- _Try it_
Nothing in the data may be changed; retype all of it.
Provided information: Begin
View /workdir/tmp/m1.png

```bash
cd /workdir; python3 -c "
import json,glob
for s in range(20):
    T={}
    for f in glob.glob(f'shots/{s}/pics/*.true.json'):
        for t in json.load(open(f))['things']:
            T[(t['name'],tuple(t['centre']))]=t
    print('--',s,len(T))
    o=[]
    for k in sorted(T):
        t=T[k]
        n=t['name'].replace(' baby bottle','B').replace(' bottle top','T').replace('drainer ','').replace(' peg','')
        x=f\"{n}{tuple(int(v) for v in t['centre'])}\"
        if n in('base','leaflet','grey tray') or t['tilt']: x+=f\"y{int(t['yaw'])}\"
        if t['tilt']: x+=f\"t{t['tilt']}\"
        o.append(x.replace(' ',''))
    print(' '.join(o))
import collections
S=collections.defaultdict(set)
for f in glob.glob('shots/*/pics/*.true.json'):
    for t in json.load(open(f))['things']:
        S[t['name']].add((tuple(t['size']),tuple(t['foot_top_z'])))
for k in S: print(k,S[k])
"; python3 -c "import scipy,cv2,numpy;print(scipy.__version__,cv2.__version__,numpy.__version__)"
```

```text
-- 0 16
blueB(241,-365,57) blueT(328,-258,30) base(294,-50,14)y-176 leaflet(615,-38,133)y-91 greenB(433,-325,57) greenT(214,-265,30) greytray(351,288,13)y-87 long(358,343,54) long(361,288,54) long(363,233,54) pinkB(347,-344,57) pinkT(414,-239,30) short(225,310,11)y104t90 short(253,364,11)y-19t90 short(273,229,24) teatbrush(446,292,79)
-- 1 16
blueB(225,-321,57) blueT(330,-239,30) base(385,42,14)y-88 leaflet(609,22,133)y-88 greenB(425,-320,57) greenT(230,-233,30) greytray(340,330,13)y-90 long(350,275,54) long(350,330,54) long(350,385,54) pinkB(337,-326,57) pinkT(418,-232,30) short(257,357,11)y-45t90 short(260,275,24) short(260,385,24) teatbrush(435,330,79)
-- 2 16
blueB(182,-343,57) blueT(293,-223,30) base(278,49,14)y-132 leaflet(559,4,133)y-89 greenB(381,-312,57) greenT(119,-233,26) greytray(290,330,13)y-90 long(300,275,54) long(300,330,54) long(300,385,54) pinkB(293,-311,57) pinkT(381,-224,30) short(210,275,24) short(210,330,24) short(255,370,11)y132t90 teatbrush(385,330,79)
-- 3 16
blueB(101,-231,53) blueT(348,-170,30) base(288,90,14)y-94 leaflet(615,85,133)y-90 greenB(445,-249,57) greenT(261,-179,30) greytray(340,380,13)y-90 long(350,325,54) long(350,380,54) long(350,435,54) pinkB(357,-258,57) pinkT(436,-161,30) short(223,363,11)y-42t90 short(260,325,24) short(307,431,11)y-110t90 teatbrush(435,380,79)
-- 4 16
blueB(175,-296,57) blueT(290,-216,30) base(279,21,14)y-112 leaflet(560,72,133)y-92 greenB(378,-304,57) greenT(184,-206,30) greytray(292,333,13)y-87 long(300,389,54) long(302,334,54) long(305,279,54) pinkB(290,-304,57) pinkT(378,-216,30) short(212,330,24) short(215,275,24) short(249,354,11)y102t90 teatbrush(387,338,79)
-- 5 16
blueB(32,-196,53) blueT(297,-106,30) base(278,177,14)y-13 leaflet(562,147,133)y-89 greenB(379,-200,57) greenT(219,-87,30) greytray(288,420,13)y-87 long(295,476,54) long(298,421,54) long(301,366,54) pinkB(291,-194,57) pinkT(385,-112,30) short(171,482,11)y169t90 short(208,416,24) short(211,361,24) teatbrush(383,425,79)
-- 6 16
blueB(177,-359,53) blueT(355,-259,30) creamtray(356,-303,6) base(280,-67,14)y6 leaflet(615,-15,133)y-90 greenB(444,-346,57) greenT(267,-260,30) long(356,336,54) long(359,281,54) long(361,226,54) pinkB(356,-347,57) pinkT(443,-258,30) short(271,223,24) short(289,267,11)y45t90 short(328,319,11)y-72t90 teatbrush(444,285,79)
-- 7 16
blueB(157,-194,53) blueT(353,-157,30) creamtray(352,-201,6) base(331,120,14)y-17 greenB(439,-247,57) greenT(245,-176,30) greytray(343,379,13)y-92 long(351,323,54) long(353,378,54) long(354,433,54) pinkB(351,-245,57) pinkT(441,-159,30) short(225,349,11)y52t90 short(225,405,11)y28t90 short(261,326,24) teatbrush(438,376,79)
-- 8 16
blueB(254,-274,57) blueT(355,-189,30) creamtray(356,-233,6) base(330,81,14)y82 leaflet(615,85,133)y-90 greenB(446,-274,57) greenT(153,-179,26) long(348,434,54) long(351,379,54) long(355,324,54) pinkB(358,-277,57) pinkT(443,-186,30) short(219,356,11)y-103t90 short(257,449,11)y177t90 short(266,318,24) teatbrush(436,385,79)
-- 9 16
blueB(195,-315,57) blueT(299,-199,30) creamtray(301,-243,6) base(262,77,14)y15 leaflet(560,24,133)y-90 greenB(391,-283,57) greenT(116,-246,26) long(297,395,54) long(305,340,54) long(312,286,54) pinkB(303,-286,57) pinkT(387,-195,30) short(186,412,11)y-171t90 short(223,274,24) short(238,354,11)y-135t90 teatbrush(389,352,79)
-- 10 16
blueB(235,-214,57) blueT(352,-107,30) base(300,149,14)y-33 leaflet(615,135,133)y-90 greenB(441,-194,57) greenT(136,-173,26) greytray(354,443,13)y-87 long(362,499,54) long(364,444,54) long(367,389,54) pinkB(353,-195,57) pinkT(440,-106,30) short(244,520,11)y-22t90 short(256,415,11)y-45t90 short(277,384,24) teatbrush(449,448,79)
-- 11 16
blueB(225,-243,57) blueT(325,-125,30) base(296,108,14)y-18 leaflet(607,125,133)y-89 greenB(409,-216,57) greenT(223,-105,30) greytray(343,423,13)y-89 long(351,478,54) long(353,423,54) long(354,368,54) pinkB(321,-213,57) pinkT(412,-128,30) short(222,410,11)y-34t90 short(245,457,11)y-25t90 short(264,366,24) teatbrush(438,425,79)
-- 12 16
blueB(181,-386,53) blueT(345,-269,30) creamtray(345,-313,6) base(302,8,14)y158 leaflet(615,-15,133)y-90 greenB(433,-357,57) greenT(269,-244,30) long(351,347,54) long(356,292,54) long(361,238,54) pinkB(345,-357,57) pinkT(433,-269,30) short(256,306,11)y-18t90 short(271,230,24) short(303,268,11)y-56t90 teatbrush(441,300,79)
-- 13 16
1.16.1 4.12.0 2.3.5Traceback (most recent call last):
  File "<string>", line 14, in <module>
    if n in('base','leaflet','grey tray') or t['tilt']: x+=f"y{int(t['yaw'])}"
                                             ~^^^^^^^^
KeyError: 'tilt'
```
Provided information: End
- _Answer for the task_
View /workdir/tmp/m1.png

```bash
cd /workdir; python3 -c "
import json,glob
for s in range(20):
    T={}
    for f in glob.glob(f'shots/{s}/pics/*.true.json'):
        for t in json.load(open(f))['things']:
            T[(t['name'],tuple(t['centre']))]=t
    print('--',s,len(T))
    o=[]
    for k in sorted(T):
        t=T[k]
        n=t['name'].replace(' baby bottle','B').replace(' bottle top','T').replace('drainer ','').replace(' peg','')
        x=f\"{n}{tuple(int(v) for v in t['centre'])}\"
        if n in('base','leaflet','grey tray') or t['tilt']: x+=f\"y{int(t['yaw'])}\"
        if t['tilt']: x+=f\"t{t['tilt']}\"
        o.append(x.replace(' ',''))
    print(' '.join(o))
import collections
S=collections.defaultdict(set)
for f in glob.glob('shots/*/pics/*.true.json'):
    for t in json.load(open(f))['things']:
        S[t['name']].add((tuple(t['size']),tuple(t['foot_top_z'])))
for k in S: print(k,S[k])
"; python3 -c "import scipy,cv2,numpy;print(scipy.__version__,cv2.__version__,numpy.__version__)"
```

```text
-- 0 16
blueB(241,-365,57) blueT(328,-258,30) base(294,-50,14)y-176 leaflet(615,-38,133)y-91 greenB(433,-325,57) greenT(214,-265,30) greytray(351,288,13)y-87 long(358,343,54) long(361,288,54) long(363,233,54) pinkB(347,-344,57) pinkT(414,-239,30) short(225,310,11)y104t90 short(253,364,11)y-19t90 short(273,229,24) teatbrush(446,292,79)
-- 1 16
blueB(225,-321,57) blueT(330,-239,30) base(385,42,14)y-88 leaflet(609,22,133)y-88 greenB(425,-320,57) greenT(230,-233,30) greytray(340,330,13)y-90 long(350,275,54) long(350,330,54) long(350,385,54) pinkB(337,-326,57) pinkT(418,-232,30) short(257,357,11)y-45t90 short(260,275,24) short(260,385,24) teatbrush(435,330,79)
-- 2 16
blueB(182,-343,57) blueT(293,-223,30) base(278,49,14)y-132 leaflet(559,4,133)y-89 greenB(381,-312,57) greenT(119,-233,26) greytray(290,330,13)y-90 long(300,275,54) long(300,330,54) long(300,385,54) pinkB(293,-311,57) pinkT(381,-224,30) short(210,275,24) short(210,330,24) short(255,370,11)y132t90 teatbrush(385,330,79)
-- 3 16
blueB(101,-231,53) blueT(348,-170,30) base(288,90,14)y-94 leaflet(615,85,133)y-90 greenB(445,-249,57) greenT(261,-179,30) greytray(340,380,13)y-90 long(350,325,54) long(350,380,54) long(350,435,54) pinkB(357,-258,57) pinkT(436,-161,30) short(223,363,11)y-42t90 short(260,325,24) short(307,431,11)y-110t90 teatbrush(435,380,79)
-- 4 16
blueB(175,-296,57) blueT(290,-216,30) base(279,21,14)y-112 leaflet(560,72,133)y-92 greenB(378,-304,57) greenT(184,-206,30) greytray(292,333,13)y-87 long(300,389,54) long(302,334,54) long(305,279,54) pinkB(290,-304,57) pinkT(378,-216,30) short(212,330,24) short(215,275,24) short(249,354,11)y102t90 teatbrush(387,338,79)
-- 5 16
blueB(32,-196,53) blueT(297,-106,30) base(278,177,14)y-13 leaflet(562,147,133)y-89 greenB(379,-200,57) greenT(219,-87,30) greytray(288,420,13)y-87 long(295,476,54) long(298,421,54) long(301,366,54) pinkB(291,-194,57) pinkT(385,-112,30) short(171,482,11)y169t90 short(208,416,24) short(211,361,24) teatbrush(383,425,79)
-- 6 16
blueB(177,-359,53) blueT(355,-259,30) creamtray(356,-303,6) base(280,-67,14)y6 leaflet(615,-15,133)y-90 greenB(444,-346,57) greenT(267,-260,30) long(356,336,54) long(359,281,54) long(361,226,54) pinkB(356,-347,57) pinkT(443,-258,30) short(271,223,24) short(289,267,11)y45t90 short(328,319,11)y-72t90 teatbrush(444,285,79)
-- 7 16
blueB(157,-194,53) blueT(353,-157,30) creamtray(352,-201,6) base(331,120,14)y-17 greenB(439,-247,57) greenT(245,-176,30) greytray(343,379,13)y-92 long(351,323,54) long(353,378,54) long(354,433,54) pinkB(351,-245,57) pinkT(441,-159,30) short(225,349,11)y52t90 short(225,405,11)y28t90 short(261,326,24) teatbrush(438,376,79)
-- 8 16
blueB(254,-274,57) blueT(355,-189,30) creamtray(356,-233,6) base(330,81,14)y82 leaflet(615,85,133)y-90 greenB(446,-274,57) greenT(153,-179,26) long(348,434,54) long(351,379,54) long(355,324,54) pinkB(358,-277,57) pinkT(443,-186,30) short(219,356,11)y-103t90 short(257,449,11)y177t90 short(266,318,24) teatbrush(436,385,79)
-- 9 16
blueB(195,-315,57) blueT(299,-199,30) creamtray(301,-243,6) base(262,77,14)y15 leaflet(560,24,133)y-90 greenB(391,-283,57) greenT(116,-246,26) long(297,395,54) long(305,340,54) long(312,286,54) pinkB(303,-286,57) pinkT(387,-195,30) short(186,412,11)y-171t90 short(223,274,24) short(238,354,11)y-135t90 teatbrush(389,352,79)
-- 10 16
blueB(235,-214,57) blueT(352,-107,30) base(300,149,14)y-33 leaflet(615,135,133)y-90 greenB(441,-194,57) greenT(136,-173,26) greytray(354,443,13)y-87 long(362,499,54) long(364,444,54) long(367,389,54) pinkB(353,-195,57) pinkT(440,-106,30) short(244,520,11)y-22t90 short(256,415,11)y-45t90 short(277,384,24) teatbrush(449,448,79)
-- 11 16
blueB(225,-243,57) blueT(325,-125,30) base(296,108,14)y-18 leaflet(607,125,133)y-89 greenB(409,-216,57) greenT(223,-105,30) greytray(343,423,13)y-89 long(351,478,54) long(353,423,54) long(354,368,54) pinkB(321,-213,57) pinkT(412,-128,30) short(222,410,11)y-34t90 short(245,457,11)y-25t90 short(264,366,24) teatbrush(438,425,79)
-- 12 16
blueB(181,-386,53) blueT(345,-269,30) creamtray(345,-313,6) base(302,8,14)y158 leaflet(615,-15,133)y-90 greenB(433,-357,57) greenT(269,-244,30) long(351,347,54) long(356,292,54) long(361,238,54) pinkB(345,-357,57) pinkT(433,-269,30) short(256,306,11)y-18t90 short(271,230,24) short(303,268,11)y-56t90 teatbrush(441,300,79)
-- 13 16
1.16.1 4.12.0 2.3.5Traceback (most recent call last):
  File "<string>", line 14, in <module>
    if n in('base','leaflet','grey tray') or t['tilt']: x+=f"y{int(t['yaw'])}"
                                             ~^^^^^^^^
KeyError: 'tilt'
```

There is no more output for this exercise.